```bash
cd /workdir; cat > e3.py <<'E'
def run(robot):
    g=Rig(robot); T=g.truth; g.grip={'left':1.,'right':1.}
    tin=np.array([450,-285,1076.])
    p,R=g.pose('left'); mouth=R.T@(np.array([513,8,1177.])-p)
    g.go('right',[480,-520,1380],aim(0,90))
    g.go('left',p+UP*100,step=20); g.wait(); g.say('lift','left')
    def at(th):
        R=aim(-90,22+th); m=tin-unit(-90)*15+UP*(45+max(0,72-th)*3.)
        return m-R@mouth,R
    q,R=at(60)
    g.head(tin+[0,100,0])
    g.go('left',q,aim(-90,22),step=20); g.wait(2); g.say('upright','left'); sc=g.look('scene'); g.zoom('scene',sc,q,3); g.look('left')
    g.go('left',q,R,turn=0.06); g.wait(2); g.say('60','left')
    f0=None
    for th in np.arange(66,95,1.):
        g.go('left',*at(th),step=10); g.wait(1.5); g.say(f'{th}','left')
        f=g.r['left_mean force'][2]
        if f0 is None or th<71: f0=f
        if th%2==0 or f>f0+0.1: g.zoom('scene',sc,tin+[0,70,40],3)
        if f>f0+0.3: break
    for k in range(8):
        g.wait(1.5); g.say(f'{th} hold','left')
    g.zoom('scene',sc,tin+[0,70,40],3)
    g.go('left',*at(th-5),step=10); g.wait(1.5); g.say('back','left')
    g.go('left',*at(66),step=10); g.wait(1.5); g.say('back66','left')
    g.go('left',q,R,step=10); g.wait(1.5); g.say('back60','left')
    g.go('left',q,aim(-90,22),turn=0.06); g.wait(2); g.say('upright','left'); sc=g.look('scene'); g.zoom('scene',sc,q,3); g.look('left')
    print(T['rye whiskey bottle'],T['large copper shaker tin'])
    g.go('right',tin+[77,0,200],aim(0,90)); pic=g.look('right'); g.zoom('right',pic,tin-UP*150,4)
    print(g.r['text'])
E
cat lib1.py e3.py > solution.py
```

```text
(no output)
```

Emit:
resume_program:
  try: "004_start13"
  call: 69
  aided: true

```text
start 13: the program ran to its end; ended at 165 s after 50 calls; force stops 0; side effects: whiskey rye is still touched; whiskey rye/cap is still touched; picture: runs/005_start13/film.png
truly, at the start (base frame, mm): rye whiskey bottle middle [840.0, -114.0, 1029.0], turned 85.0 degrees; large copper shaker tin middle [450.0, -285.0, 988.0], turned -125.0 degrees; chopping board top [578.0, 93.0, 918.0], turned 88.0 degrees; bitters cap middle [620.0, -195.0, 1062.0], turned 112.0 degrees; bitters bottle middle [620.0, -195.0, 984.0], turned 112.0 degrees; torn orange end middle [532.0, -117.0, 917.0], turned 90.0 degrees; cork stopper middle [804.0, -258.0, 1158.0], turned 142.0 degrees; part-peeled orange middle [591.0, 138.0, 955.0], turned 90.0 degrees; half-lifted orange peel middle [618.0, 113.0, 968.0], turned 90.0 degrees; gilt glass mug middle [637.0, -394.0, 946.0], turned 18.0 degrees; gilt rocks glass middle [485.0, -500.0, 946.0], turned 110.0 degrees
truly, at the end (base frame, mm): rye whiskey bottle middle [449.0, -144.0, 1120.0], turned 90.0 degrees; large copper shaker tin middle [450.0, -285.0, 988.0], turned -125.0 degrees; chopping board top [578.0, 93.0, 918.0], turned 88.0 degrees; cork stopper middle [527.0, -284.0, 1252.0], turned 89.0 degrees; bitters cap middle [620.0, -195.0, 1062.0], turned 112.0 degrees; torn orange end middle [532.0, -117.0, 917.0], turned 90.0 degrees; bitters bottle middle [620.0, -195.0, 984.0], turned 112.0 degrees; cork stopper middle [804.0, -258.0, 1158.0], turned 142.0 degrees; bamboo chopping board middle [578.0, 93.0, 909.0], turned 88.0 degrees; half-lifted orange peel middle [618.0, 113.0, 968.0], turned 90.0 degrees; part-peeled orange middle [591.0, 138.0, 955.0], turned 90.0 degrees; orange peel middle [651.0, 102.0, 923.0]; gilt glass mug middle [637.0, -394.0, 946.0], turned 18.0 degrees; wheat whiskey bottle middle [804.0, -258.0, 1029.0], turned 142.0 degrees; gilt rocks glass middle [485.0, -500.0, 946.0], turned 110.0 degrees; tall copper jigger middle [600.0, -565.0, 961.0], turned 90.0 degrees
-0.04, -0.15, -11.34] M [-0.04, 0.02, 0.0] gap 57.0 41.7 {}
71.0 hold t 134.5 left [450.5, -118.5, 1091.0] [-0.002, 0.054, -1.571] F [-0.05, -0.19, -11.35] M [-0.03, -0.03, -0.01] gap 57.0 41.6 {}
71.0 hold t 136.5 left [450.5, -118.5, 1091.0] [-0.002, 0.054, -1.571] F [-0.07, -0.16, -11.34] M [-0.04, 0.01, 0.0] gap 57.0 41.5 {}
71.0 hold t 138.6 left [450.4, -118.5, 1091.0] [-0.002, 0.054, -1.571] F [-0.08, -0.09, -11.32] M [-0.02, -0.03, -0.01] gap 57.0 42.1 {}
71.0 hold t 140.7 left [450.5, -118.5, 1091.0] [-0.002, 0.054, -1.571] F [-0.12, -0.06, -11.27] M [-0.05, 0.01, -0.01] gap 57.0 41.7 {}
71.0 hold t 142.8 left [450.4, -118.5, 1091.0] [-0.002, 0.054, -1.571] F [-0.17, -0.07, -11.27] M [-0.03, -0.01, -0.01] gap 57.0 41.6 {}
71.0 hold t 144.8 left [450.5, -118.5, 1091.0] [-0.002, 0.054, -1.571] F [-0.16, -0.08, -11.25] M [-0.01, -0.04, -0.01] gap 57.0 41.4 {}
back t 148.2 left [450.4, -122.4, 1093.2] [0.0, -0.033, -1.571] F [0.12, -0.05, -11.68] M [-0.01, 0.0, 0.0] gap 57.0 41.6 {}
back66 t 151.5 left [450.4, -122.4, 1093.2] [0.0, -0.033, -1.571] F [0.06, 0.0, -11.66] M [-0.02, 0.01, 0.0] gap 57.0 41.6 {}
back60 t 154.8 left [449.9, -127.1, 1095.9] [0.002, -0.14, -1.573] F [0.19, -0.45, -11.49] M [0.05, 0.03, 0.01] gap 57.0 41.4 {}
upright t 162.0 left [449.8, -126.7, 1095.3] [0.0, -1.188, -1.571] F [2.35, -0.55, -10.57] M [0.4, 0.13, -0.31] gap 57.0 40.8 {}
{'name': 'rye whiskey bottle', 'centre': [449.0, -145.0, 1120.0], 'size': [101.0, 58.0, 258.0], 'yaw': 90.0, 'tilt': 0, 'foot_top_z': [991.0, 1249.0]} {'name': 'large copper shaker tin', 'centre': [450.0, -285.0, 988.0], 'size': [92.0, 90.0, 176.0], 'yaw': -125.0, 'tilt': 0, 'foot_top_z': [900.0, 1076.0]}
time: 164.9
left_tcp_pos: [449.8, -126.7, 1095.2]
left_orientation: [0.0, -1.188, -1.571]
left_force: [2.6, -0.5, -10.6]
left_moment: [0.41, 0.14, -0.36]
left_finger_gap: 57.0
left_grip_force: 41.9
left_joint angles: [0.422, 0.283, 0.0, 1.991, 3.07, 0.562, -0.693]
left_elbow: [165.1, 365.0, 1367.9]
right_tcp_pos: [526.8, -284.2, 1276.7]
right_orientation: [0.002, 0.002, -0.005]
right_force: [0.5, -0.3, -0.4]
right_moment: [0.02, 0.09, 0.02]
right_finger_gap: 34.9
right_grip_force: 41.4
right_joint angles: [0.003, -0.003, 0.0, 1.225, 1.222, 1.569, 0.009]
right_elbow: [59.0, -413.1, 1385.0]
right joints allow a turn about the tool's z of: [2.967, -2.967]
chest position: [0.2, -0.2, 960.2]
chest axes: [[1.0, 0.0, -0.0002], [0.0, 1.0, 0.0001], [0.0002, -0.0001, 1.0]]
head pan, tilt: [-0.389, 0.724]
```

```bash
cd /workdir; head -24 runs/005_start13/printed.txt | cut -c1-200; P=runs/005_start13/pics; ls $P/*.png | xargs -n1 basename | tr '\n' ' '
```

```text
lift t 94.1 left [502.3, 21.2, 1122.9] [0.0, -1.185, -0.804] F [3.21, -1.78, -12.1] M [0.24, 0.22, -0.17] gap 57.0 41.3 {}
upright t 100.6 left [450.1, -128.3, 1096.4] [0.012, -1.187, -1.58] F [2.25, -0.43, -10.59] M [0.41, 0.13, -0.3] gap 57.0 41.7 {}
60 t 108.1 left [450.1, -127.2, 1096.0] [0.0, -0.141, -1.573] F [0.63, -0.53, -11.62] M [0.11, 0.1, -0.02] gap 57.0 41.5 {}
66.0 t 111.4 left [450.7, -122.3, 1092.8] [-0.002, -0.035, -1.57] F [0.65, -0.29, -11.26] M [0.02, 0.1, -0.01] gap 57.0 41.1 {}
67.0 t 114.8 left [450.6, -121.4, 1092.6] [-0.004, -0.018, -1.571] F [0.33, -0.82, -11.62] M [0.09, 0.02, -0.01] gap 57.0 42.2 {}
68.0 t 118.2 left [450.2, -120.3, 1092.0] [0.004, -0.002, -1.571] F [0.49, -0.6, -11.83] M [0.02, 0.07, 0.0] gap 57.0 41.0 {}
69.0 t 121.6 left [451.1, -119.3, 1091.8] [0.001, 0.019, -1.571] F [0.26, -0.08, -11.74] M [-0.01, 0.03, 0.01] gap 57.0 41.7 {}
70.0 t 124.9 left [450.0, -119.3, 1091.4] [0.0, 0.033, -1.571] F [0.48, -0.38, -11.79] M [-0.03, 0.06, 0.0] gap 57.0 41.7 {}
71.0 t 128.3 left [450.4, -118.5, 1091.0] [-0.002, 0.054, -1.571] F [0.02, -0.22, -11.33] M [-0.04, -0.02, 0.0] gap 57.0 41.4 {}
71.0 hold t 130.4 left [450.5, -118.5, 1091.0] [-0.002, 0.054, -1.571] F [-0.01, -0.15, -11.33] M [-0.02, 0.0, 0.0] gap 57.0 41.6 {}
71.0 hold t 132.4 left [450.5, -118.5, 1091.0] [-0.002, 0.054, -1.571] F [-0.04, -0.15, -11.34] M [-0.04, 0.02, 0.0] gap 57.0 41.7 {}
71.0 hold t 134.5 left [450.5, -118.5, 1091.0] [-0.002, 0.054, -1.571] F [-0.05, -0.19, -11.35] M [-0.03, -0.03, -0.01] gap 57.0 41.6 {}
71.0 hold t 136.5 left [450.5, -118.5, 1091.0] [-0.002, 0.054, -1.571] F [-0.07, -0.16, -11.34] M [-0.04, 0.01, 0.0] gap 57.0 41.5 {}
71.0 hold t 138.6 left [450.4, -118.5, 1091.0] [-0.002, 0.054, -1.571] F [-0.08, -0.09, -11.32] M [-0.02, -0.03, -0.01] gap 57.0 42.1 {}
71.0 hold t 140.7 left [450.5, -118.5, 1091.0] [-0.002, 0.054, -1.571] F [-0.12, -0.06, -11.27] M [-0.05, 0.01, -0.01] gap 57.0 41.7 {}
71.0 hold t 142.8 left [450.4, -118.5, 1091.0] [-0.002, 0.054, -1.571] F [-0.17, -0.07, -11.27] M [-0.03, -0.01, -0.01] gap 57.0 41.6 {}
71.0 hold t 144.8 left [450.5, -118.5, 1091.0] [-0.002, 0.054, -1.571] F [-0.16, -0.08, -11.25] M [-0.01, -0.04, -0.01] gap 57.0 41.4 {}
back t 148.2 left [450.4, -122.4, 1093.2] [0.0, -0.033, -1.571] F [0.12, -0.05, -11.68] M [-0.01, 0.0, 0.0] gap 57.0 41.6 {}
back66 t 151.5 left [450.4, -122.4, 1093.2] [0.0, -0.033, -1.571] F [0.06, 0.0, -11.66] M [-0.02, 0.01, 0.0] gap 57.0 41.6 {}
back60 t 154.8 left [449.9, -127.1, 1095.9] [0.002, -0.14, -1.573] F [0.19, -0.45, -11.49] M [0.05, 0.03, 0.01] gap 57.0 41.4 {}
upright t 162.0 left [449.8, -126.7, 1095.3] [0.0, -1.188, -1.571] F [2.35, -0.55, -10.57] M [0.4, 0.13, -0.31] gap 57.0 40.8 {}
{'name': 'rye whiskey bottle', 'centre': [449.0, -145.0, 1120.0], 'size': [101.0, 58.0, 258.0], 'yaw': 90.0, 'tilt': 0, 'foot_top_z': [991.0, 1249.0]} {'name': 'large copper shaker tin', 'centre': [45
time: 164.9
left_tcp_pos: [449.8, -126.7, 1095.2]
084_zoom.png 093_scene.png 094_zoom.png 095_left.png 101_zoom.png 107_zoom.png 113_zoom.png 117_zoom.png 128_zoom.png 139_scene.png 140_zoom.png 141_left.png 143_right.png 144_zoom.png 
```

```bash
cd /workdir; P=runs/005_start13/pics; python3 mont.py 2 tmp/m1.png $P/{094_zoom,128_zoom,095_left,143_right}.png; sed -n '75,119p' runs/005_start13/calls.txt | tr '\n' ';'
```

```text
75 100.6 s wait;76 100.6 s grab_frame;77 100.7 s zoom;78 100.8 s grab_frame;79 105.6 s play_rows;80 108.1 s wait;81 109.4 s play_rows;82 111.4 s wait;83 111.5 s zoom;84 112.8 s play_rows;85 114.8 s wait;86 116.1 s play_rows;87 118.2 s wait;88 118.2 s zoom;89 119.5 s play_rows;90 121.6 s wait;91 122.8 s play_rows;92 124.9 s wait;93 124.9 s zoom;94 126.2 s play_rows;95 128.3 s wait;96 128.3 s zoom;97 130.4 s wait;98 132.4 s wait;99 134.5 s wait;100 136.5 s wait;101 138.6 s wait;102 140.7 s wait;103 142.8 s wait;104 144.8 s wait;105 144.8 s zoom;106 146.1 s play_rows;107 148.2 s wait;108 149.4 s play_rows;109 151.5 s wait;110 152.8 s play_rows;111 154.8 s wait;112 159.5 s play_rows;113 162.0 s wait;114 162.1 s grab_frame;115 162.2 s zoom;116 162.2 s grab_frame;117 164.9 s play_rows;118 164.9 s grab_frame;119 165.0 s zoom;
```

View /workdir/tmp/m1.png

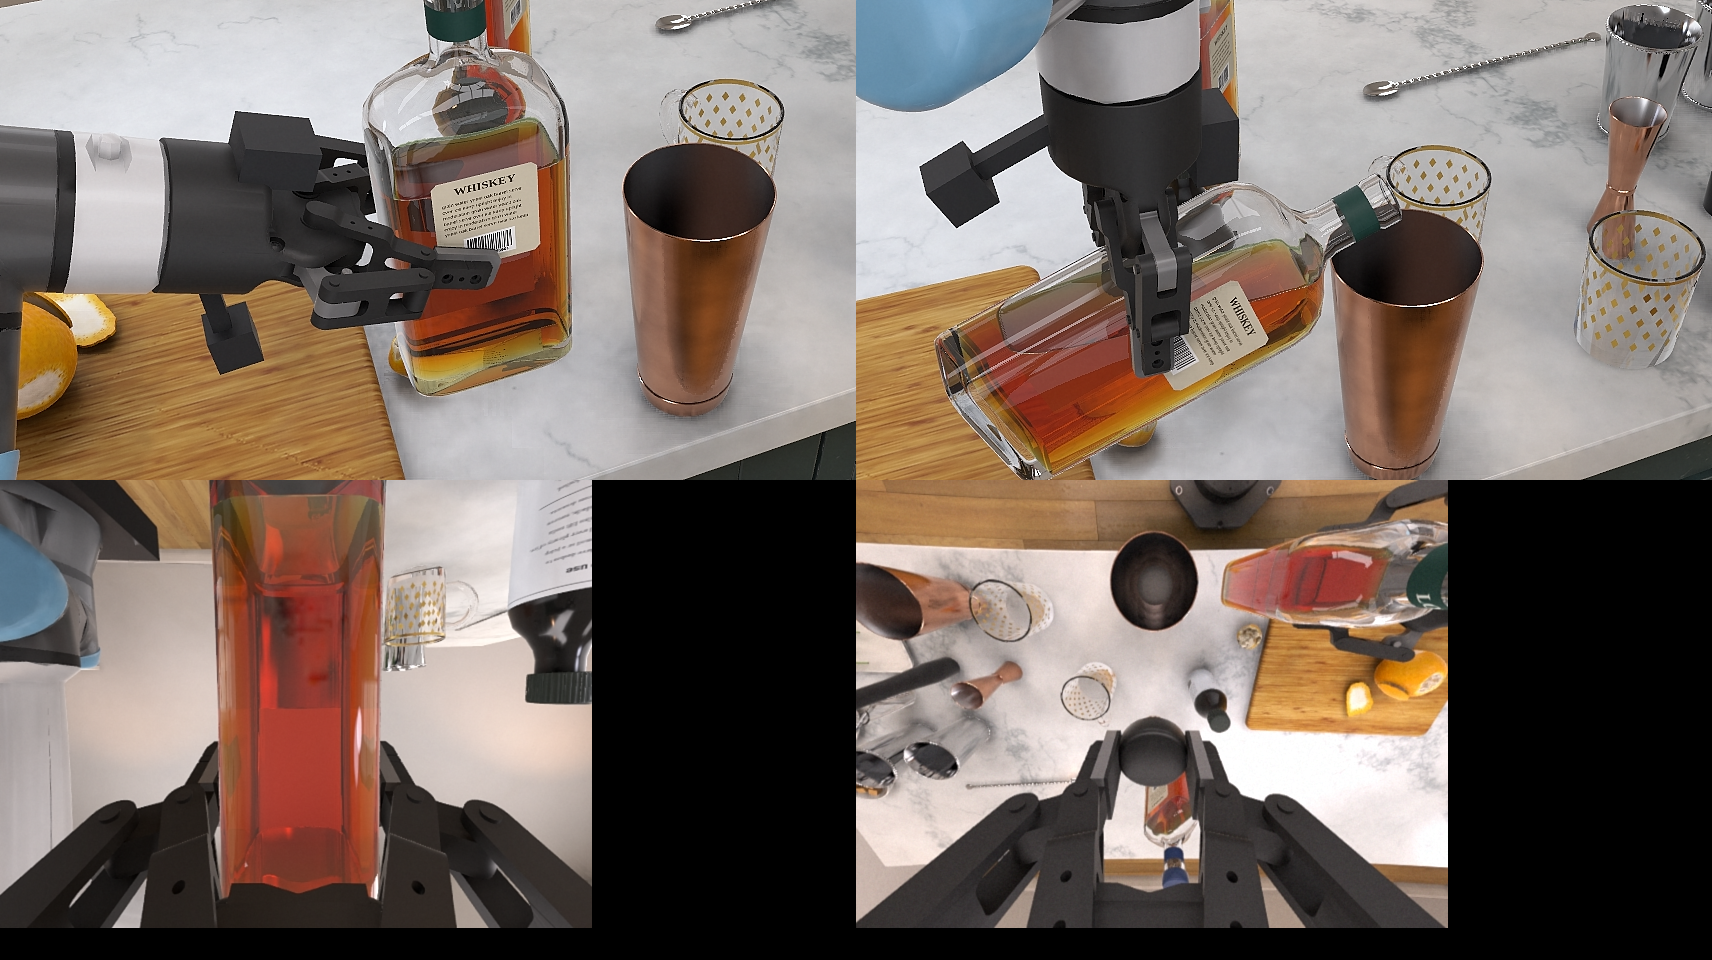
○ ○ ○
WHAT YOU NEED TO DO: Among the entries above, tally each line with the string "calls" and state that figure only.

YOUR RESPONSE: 2